OBCDC: sync virtual generated columns
From OceanBase 4.0, virtual generated columns are no longer stored in the CLOG, so OBCDC could not sync them—downstream systems that depend on those columns would see missing data. V4.4.2 adds support for syncing virtual generated columns so downstream systems can consume virtual column data.
Oracle compatibility
INTERVAL partitioning
Oracle-compatible mode now supports INTERVAL partitioning: when inserted data falls outside existing partition ranges, new partitions are created automatically, reducing partition management overhead. See Partition overview.
OBKV and multi-model
OBKV: weak read and read-from-nearby-IDC
- Weak read: Read from follower replicas (data may be slightly behind the leader).
- Read from nearby IDC: Clients prefer the nearest IDC by location or network topology to reduce latency and improve response time.
Performance
Faster serial table creation
To improve DDL performance, the 4.2.x version supports parallel execution of DDL operations such as CREATE and DROP. However, when unsupported DDL operations are present, parallel DDL capabilities cannot be utilized. Therefore, optimizing serial DDL performance is necessary. This feature targets serial table creation, optimizing schema generation, writing, and refresh processes. It significantly improves the speed of serial table creation and slightly enhances the performance of other DDL operations. Testing showed that creating 1,000 sysbench simple tables in V4.4.2 improved performance by 60% compared to V4.3.5.

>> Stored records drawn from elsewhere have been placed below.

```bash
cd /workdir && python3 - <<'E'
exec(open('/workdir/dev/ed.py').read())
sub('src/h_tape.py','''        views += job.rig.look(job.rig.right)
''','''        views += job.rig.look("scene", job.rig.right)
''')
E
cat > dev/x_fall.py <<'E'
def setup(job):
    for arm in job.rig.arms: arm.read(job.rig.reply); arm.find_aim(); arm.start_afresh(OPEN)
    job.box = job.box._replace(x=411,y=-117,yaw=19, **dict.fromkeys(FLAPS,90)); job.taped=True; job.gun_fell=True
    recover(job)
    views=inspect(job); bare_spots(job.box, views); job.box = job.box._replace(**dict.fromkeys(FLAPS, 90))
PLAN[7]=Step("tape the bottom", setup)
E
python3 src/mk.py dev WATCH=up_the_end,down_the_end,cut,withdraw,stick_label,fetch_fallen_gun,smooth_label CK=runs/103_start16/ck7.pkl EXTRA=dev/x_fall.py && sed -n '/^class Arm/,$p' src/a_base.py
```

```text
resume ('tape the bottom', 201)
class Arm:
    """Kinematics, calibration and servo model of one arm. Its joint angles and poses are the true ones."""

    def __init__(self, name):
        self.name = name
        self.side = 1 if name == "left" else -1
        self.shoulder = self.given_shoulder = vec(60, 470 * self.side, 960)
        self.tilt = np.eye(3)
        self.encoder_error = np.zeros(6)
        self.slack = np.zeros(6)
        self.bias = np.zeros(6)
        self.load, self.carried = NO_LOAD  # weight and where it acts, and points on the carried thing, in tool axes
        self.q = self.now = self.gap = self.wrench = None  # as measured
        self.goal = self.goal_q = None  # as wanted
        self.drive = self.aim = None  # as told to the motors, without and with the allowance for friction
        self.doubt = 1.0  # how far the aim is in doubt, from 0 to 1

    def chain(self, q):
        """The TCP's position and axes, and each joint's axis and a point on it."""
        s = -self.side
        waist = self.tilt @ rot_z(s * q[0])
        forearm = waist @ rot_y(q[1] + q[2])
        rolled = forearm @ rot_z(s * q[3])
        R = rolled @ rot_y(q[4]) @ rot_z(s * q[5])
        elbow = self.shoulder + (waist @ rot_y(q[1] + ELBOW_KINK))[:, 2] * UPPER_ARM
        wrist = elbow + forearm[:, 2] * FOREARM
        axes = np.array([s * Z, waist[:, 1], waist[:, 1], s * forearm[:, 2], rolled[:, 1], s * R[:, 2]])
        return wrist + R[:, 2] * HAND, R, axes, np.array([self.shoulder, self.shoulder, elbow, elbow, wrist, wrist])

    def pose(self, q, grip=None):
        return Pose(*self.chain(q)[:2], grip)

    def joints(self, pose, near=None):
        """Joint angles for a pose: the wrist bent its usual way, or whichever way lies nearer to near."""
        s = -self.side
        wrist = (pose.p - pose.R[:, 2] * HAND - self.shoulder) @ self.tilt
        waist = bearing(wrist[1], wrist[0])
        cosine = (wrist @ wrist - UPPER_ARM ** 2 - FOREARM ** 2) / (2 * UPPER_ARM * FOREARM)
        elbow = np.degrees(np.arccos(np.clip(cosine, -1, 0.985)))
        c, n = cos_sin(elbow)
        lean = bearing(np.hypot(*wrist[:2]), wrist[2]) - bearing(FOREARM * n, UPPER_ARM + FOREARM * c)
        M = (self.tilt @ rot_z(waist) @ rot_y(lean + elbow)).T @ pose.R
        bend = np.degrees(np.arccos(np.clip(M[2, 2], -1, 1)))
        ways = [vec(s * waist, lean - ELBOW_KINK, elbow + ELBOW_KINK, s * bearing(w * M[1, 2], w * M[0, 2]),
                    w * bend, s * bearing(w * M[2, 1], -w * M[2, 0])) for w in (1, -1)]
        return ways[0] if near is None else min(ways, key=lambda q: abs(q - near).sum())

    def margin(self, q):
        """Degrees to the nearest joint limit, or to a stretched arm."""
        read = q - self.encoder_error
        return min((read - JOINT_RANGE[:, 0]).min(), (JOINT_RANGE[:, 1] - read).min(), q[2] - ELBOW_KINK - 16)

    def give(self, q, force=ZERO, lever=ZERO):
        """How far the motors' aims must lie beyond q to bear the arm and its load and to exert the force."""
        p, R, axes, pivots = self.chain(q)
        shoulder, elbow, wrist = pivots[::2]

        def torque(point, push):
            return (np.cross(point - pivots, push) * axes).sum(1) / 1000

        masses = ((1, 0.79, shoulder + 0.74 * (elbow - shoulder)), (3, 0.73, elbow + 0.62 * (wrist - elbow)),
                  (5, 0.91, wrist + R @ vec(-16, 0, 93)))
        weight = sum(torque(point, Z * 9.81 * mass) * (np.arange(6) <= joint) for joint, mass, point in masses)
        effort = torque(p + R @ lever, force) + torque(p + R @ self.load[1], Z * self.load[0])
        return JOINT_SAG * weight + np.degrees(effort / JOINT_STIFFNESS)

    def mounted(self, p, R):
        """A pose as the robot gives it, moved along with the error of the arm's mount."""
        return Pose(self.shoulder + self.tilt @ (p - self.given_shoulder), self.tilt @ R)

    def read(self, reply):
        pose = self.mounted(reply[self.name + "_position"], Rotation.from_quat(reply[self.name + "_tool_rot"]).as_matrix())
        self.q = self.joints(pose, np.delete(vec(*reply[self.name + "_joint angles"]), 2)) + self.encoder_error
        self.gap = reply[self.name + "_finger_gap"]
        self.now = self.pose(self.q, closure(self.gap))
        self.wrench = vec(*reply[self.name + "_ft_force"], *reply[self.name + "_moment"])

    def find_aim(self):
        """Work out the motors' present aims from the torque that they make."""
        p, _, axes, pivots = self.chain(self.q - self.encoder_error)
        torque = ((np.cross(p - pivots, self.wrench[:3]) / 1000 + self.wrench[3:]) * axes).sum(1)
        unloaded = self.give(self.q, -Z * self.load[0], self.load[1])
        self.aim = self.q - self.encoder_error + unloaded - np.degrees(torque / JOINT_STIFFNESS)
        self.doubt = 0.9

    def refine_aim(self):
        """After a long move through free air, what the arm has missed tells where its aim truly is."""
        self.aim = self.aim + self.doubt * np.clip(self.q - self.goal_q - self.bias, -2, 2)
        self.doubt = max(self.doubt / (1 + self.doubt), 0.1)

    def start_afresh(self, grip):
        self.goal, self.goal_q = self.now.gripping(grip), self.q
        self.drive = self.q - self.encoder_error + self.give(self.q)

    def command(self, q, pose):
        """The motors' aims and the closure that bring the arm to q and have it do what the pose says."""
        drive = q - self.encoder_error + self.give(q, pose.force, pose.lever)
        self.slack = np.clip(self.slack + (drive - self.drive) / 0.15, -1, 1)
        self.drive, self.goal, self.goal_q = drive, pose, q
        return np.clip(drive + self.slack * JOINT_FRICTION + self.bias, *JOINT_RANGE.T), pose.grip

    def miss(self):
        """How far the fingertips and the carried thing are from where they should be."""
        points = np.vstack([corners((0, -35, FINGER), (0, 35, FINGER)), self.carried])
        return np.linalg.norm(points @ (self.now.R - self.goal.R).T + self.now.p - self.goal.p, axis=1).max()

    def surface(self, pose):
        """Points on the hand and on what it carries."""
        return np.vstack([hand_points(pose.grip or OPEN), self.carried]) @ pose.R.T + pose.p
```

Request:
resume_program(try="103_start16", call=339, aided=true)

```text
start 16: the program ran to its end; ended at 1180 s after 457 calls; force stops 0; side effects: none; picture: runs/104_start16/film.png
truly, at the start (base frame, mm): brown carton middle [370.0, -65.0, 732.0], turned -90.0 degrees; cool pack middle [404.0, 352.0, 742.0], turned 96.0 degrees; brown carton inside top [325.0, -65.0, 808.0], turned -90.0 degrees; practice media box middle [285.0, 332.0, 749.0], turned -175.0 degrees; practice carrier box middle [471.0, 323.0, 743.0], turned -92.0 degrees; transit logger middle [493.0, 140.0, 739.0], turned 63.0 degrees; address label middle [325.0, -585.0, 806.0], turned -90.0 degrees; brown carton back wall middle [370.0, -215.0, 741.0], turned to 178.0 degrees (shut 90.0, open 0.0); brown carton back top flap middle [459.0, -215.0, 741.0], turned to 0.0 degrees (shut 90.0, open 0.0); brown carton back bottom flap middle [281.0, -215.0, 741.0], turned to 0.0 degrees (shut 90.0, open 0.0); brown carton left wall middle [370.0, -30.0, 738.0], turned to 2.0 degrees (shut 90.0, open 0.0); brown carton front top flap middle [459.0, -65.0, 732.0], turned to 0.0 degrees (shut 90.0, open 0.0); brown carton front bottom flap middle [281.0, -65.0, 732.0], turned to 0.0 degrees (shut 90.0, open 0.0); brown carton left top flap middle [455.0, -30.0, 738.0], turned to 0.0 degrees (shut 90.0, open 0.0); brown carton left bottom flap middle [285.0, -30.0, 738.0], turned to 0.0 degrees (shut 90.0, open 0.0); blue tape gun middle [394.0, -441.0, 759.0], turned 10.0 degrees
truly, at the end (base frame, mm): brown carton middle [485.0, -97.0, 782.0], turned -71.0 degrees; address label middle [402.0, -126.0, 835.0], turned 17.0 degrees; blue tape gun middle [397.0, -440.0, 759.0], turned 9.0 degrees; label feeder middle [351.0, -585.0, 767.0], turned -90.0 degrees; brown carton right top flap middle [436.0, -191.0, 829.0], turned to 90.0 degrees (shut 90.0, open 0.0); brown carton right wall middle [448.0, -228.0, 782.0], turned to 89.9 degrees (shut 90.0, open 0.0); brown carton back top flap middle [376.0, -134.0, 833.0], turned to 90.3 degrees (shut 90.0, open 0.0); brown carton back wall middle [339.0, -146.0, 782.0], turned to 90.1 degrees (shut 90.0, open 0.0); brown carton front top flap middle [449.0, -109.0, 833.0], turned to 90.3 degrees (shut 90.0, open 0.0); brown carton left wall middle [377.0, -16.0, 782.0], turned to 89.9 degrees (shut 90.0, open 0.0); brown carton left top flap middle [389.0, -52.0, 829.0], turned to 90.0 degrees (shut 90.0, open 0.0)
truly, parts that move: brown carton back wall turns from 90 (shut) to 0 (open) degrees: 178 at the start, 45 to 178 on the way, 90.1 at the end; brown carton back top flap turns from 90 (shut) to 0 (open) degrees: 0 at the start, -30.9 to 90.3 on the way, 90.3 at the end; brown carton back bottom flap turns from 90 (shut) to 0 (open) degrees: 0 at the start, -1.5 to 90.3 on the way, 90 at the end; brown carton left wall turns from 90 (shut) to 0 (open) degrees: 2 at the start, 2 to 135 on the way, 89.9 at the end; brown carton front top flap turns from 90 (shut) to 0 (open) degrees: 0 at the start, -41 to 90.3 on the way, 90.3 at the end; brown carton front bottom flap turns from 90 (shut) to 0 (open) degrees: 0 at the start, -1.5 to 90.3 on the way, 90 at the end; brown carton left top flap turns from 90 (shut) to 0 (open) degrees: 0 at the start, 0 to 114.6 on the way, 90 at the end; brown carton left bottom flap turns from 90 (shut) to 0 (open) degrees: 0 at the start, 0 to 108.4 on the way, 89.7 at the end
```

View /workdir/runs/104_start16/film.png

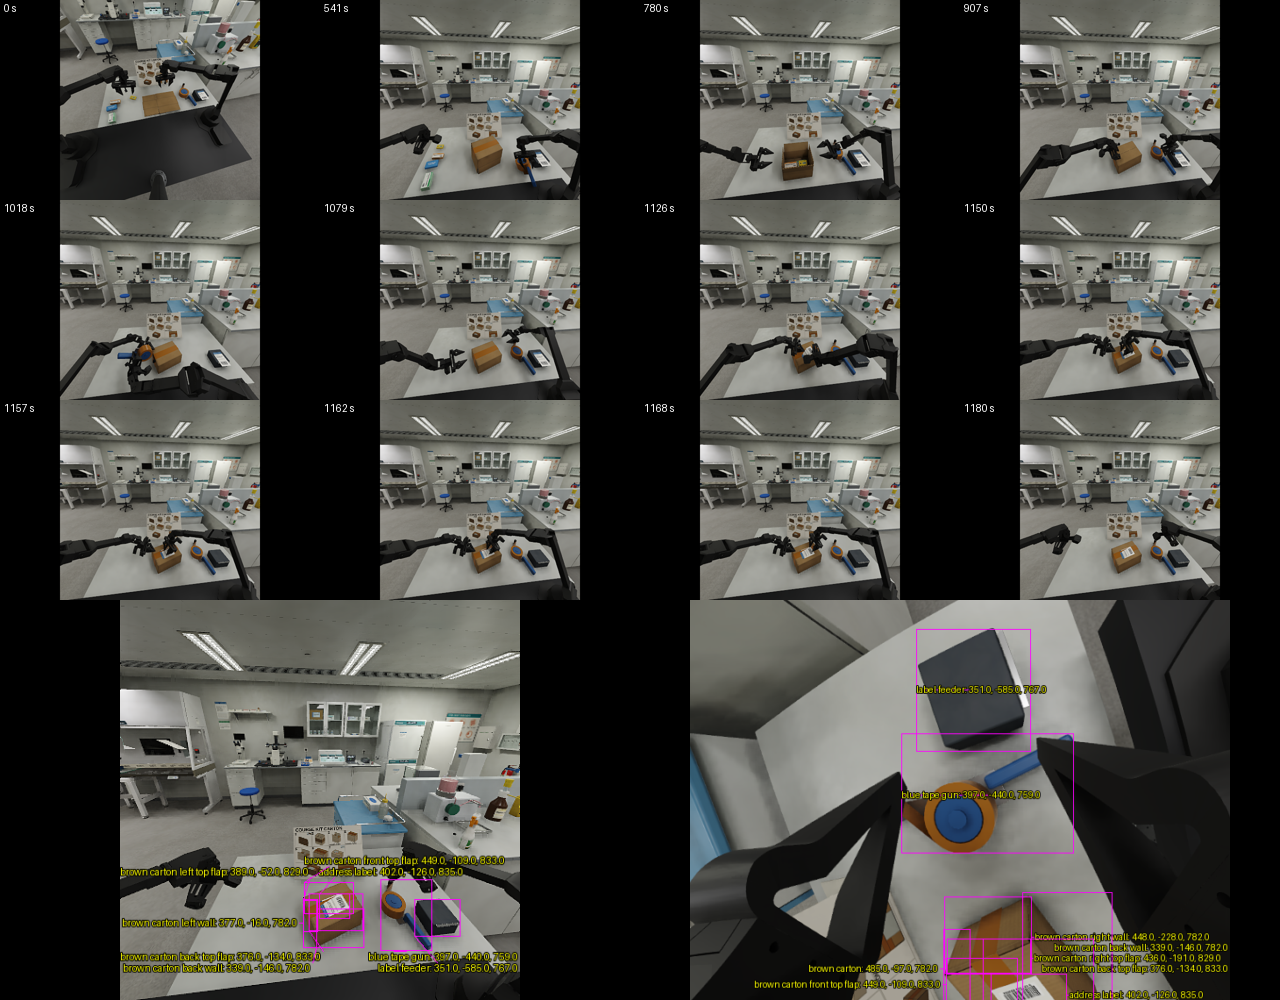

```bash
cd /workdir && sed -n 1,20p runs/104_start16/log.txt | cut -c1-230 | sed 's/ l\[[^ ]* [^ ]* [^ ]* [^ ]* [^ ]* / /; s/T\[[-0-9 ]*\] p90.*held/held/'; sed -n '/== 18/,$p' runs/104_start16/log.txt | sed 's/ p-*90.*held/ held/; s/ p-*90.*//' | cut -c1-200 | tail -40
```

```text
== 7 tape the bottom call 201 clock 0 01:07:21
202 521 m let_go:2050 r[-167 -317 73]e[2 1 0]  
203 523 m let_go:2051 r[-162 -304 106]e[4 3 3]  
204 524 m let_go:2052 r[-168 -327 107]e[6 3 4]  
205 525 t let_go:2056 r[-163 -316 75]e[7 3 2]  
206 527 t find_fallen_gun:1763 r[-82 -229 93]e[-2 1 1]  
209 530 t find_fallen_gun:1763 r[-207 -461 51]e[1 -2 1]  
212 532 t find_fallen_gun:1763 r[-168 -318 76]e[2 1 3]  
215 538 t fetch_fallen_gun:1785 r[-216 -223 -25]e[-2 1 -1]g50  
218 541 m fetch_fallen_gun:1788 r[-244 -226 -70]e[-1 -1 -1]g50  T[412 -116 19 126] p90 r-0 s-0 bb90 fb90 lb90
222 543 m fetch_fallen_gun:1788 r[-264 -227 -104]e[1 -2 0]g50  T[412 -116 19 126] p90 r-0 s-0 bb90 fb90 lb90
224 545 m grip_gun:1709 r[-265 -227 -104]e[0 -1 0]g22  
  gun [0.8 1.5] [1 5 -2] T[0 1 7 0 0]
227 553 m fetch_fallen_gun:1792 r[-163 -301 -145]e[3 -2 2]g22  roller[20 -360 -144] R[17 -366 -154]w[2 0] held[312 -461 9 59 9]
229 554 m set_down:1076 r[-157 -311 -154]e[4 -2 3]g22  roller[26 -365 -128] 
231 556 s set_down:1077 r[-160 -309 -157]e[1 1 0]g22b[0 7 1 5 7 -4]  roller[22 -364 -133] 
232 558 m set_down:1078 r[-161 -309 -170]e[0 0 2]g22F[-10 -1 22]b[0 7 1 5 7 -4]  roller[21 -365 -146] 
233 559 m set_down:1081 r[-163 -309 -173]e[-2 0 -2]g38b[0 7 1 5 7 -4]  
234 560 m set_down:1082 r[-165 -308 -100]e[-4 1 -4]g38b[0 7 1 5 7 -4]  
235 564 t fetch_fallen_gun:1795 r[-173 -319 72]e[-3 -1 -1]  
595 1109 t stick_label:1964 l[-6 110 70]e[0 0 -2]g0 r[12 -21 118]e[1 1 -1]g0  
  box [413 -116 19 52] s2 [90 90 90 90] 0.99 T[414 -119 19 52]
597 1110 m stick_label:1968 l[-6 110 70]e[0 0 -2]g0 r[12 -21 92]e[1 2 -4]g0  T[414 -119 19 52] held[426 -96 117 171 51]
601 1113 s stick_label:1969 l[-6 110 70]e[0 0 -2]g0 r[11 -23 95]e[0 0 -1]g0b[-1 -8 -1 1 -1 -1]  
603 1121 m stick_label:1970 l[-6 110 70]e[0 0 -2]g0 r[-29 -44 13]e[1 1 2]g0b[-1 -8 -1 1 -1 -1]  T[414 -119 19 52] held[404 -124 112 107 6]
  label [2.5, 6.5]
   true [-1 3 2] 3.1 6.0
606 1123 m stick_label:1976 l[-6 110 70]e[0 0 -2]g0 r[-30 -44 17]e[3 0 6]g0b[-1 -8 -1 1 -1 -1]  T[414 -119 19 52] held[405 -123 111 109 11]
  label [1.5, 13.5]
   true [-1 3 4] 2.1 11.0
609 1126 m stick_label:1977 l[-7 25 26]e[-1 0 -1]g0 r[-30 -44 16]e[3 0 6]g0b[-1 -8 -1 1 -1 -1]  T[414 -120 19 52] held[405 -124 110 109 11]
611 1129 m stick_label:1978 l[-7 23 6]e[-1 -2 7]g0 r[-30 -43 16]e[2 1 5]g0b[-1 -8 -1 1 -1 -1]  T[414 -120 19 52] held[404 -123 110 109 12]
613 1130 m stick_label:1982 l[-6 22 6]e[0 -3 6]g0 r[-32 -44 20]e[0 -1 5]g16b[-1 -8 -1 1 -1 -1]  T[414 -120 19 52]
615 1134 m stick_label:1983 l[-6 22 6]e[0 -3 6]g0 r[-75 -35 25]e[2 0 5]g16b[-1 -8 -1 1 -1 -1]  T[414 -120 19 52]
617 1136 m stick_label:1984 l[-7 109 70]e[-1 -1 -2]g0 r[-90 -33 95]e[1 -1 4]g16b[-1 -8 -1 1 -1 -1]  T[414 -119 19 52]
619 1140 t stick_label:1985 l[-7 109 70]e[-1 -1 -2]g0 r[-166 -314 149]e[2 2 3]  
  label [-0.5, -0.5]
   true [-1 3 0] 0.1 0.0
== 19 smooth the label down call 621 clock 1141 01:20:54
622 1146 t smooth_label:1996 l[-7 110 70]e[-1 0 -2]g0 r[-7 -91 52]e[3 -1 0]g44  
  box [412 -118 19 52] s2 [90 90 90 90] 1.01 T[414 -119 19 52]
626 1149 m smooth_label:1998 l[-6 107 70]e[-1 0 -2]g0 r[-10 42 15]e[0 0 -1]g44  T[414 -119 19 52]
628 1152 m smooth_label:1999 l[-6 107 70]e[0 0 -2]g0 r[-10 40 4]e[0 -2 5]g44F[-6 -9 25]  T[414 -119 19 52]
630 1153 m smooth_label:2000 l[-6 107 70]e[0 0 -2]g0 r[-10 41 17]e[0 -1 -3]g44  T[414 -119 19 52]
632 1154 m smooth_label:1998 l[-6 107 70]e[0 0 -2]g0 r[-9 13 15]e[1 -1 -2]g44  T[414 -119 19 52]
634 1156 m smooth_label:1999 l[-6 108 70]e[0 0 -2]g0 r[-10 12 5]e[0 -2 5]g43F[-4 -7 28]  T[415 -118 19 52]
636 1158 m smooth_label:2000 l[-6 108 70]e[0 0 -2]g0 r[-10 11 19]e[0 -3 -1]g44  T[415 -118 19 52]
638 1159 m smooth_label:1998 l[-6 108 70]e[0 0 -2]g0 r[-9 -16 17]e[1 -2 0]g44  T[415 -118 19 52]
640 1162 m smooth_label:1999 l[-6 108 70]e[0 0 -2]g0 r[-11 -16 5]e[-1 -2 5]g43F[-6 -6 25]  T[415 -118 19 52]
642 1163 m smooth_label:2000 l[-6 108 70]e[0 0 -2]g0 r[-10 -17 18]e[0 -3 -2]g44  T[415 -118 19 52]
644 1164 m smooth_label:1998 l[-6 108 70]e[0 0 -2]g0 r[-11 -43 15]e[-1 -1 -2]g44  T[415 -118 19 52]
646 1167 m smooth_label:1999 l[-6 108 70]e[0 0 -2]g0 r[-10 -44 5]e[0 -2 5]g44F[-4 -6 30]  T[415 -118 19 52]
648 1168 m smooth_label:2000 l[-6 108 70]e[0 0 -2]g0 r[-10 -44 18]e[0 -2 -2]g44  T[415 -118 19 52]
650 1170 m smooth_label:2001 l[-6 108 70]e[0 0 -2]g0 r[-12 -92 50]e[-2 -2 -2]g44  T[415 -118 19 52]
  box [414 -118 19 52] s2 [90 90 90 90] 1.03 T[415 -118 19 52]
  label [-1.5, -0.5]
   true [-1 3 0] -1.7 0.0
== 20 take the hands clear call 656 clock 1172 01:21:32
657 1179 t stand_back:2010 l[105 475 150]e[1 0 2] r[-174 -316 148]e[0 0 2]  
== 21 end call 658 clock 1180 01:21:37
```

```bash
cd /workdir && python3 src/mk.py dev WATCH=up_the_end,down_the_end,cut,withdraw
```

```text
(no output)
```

Large-scale domestic hardware
Optimizations target CPU hotspots in typical workloads on domestic CPU environments, including PDML and replication-table queries. On 256-core systems, high-concurrency PDML is about 25% faster and memory use in non-PDML scenarios is reduced; replication-table queries from followers go from ~20k QPS to 270k+ QPS (within 10% of leader query throughput at ~300k QPS). Benefits also apply on smaller (e.g. 32-core) systems.
PX adaptive task splitting
Long-tail tasks in PX scans are adaptively split for better load balance and faster queries. See Distributed execution and parallel queries.
Security
Application-transparent column encryption
V4.4.2 supports transparent column-level data protection. DBAs can define protection rules on table columns and use DDL and permissions to create, change, or drop sensitive rules. SELECT on protected columns without PLAINACCESS returns encrypted values; DML returns a no-permission result.
Usability improvements
Enhanced ASH data integrity
V4.2.5 reworked ASH so it can track tenant queue request state; each request writes one record per second to a 30 MB ASH buffer (~50k records). Every two minutes the system decides whether to flush to disk. Under heavy queue backlog, the buffer could fill before flush and overwrite data, losing important diagnostic events. V4.4.2 adds a
weightcolumn (default 1) to__all_virtual_ash. When the buffer is at risk of filling quickly (e.g. due to backlog), instead of writing one ASH record per backlog wait event, a single record usesweightto represent multiple events, improving diagnostic completeness.SQLSTAT rework
SQLSTAT collects SQL execution statistics to help find RT anomalies. Previous issues included high lib cache usage limiting plan cache, follower data being wrong because only the leader snapshot was updated, and delayed persistence. V4.4.2 reworks SQLSTAT: statistics are kept in a tenant-level hashmap with periodic snapshots and eviction; they are accumulated at the physical plan layer and then aggregated into the hashmap, and virtual table queries trigger sync, improving accuracy and timeliness.